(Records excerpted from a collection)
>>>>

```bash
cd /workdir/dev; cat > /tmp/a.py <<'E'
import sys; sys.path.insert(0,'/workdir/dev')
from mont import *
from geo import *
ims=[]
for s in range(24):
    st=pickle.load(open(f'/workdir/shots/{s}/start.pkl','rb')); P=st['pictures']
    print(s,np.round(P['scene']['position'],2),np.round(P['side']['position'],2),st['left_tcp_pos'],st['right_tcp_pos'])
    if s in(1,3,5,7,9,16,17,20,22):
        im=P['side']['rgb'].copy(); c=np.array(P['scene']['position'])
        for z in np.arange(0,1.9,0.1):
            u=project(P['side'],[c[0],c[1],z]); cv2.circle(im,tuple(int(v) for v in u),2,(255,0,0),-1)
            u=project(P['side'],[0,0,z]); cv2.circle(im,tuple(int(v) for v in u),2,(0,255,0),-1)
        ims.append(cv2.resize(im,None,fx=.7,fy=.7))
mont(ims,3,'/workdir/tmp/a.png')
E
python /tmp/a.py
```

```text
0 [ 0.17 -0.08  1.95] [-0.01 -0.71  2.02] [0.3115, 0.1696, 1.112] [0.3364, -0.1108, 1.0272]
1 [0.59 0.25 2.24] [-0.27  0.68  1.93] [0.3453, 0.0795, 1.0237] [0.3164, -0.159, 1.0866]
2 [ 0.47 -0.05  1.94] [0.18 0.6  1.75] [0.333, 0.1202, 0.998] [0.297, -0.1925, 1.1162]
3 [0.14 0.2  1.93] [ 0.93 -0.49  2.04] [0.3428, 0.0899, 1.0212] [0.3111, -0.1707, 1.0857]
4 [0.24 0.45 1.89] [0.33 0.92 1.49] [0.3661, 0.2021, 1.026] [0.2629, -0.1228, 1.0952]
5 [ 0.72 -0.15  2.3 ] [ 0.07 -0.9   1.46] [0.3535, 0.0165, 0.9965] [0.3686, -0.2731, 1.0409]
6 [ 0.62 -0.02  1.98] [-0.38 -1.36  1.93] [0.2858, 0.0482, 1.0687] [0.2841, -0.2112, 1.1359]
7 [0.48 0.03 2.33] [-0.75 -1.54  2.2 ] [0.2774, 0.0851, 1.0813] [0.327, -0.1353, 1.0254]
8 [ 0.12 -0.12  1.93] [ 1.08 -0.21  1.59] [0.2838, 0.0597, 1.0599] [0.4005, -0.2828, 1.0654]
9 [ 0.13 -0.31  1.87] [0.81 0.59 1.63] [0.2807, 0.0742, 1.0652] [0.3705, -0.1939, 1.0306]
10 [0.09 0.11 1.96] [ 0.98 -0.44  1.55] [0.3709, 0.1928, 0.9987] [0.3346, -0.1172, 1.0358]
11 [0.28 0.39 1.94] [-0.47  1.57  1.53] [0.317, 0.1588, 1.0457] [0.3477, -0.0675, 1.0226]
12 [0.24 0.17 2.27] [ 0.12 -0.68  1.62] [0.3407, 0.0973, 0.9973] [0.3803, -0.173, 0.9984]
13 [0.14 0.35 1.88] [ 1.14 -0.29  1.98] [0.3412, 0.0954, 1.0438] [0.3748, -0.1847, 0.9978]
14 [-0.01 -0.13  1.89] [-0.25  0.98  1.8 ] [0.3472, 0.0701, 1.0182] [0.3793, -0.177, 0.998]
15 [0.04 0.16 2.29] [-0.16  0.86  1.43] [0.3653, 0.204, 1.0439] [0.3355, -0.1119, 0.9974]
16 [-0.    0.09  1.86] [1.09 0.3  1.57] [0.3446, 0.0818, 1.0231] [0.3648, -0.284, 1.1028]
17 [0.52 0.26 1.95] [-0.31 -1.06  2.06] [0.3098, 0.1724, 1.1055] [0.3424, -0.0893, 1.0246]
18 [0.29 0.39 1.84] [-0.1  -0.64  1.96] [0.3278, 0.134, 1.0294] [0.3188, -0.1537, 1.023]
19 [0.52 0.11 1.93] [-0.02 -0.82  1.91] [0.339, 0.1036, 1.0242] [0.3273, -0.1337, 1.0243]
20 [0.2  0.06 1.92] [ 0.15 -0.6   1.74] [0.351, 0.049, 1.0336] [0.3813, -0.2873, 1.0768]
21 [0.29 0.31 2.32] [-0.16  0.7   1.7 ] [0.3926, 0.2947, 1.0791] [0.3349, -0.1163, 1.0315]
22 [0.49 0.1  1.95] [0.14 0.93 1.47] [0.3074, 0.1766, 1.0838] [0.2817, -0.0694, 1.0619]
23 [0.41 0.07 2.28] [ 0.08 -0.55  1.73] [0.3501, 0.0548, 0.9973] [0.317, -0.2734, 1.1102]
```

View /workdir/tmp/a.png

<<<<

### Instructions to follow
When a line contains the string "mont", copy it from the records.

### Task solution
from mont import *
mont(ims,3,'/workdir/tmp/a.png')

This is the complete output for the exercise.